2. Beoordeling van het eerste middel
Het middel kan niet tot cassatie leiden. Dit behoeft, gezien art. 81, eerste lid, RO, geen nadere motivering nu het middel niet noopt tot beantwoording van rechtsvragen in het belang van de rechtseenheid of de rechtsontwikkeling.
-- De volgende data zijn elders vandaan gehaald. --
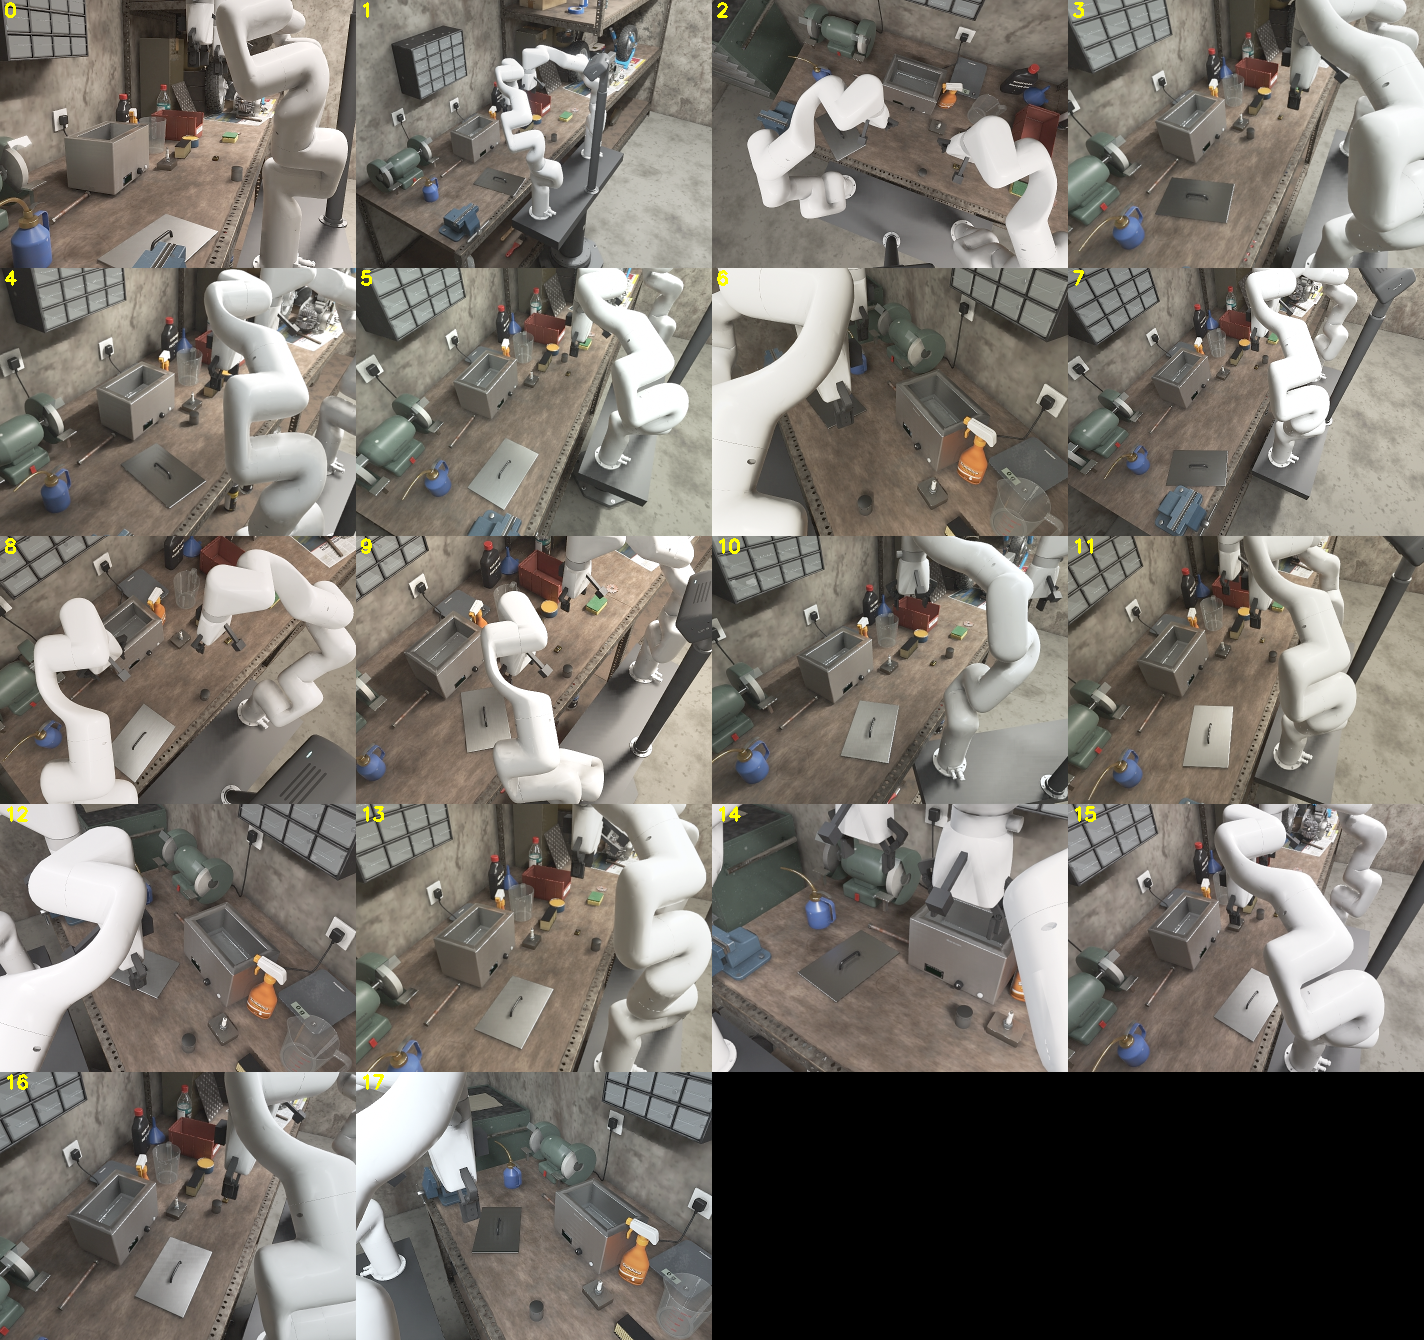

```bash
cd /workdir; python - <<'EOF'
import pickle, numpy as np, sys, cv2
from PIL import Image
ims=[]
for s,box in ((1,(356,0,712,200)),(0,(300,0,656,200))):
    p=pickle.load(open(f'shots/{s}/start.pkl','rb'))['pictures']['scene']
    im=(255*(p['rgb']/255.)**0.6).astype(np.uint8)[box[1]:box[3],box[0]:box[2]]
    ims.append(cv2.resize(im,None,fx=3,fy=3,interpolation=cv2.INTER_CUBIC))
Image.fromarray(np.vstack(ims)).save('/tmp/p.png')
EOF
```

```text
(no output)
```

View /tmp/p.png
3. Beoordeling van het tweede middel
3.1.
Het middel klaagt dat de redelijke termijn als bedoeld in art. 6, eerste lid, EVRM in de cassatiefase is overschreden omdat de stukken te laat door het Hof zijn ingezonden.
3.2.
Het middel is gegrond. Voorts doet de Hoge Raad in deze zaak waarin de verdachte zich in voorlopige hechtenis bevindt, uitspraak nadat meer dan zestien maanden zijn verstreken na het instellen van het cassatieberoep. Een en ander brengt mee dat de redelijke termijn als bedoeld in art. 6, eerste lid, EVRM is overschreden. Dit moet leiden tot vermindering van de aan de verdachte opgelegde gevangenisstraf van veertien jaren.
4. Slotsom
Nu de Hoge Raad geen grond aanwezig oordeelt waarop de bestreden uitspraak ambtshalve zou behoren te worden vernietigd, brengt hetgeen hiervoor is overwogen mee dat als volgt moet worden beslist.
5. Beslissing
De Hoge Raad:
vernietigt de bestreden uitspraak, maar uitsluitend wat betreft de duur van de opgelegde gevangenisstraf;
vermindert deze in die zin dat deze dertien jaren en zes maanden beloopt;
verwerpt het beroep voor het overige.
Dit arrest is gewezen door de vice-president A.J.A. van Dorst als voorzitter, en de raadsheren J. de Hullu en V. van den Brink, in bijzijn van de waarnemend griffier E. Schnetz, en uitgesproken op 27 november 2012.